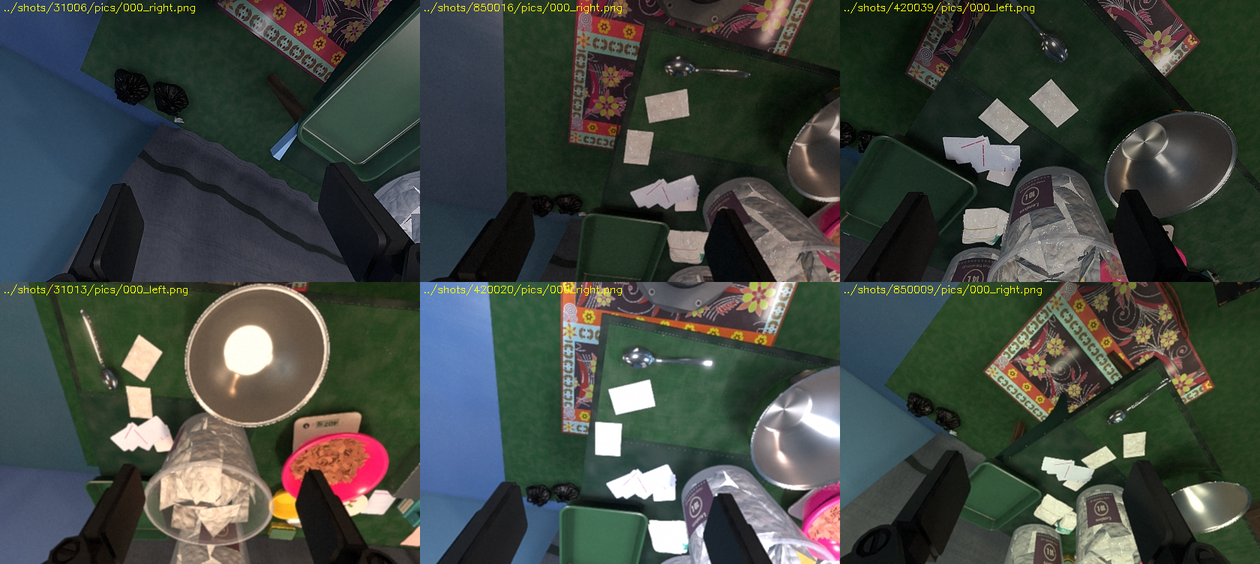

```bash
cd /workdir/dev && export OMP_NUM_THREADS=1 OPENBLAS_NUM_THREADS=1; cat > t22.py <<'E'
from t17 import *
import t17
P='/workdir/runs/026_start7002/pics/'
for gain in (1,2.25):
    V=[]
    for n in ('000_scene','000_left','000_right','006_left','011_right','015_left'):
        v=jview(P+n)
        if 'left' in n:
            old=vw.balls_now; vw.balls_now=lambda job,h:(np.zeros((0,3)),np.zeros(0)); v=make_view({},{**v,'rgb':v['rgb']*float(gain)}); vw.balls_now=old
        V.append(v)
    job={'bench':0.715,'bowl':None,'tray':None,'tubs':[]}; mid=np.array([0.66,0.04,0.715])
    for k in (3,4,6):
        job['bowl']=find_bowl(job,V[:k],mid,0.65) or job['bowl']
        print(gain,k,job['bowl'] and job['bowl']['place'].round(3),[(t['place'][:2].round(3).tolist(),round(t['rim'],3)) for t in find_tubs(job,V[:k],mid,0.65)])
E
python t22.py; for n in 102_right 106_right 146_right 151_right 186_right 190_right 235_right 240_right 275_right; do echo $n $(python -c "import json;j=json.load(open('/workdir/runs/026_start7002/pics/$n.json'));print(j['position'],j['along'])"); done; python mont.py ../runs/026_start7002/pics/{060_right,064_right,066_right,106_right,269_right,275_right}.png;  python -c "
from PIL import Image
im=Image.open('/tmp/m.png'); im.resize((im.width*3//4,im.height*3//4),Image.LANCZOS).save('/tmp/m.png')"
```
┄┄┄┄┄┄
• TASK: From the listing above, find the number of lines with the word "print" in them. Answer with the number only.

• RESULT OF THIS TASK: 2